When Sam and Charlie arrive in Dubai, Sam acts as chaperone during a night out, only to discover Charlie’s adventures seem less seedy than Weaver had conveyed . . . until their last night in town, that is, when Charlie drags Sam to the York Club, a bar and brothel. At the club, Charlie disappears with a prostitute into the building’s bowels, only to turn up murdered in one of the club’s offices within the hour.

When Sam falls under suspicion, detective Anwar Sharaf comes to his aid. Sharaf is assigned to investigate fellow officers purported to be working with Russian mobsters, including the one investigating Charlie’s murder, Lt. Hamad Assad. When Sharaf sees Sam is innocent and suspects Assad is connected to the crime, he follows Sam into a rabbit hole of murder, mobsters and madams of ill repute.

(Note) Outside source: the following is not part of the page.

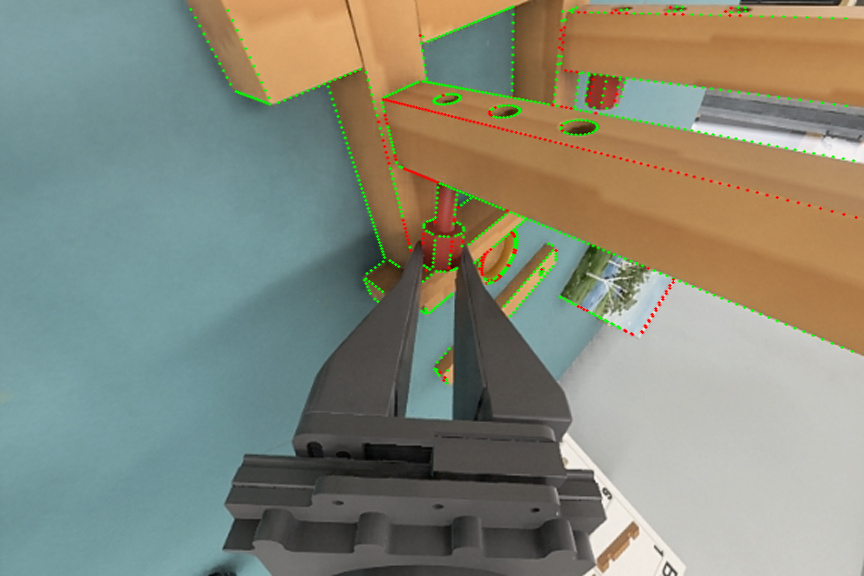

After the first body drops, Fesperman delivers standard thriller fare: crooked cops, double-crosses, chases, evasions and narrow escapes. However, he enhances and elevates the story with his exotic setting; clearly Fesperman’s travels in the Persian Gulf—he was a reporter during the first Gulf War—have played a huge role in shaping this novel. Dubai, seen through Sam’s eyes, is as alien as a sci-fi spaceport: a city set in an exotic desert landscape, where tourists visit its bustling malls and bundle up to ski on artificial snow. Layover in Dubai primarily succeeds because of its setting, an alien culture expertly presented; but Sam, an average Joe rather than spy or detective, whose only resources are his wits and Sharaf’s considerable help, also adds to its charm. This is a fast-paced thriller that’s perfect for adrenaline junkies looking for a satisfying read to keep them on their toes.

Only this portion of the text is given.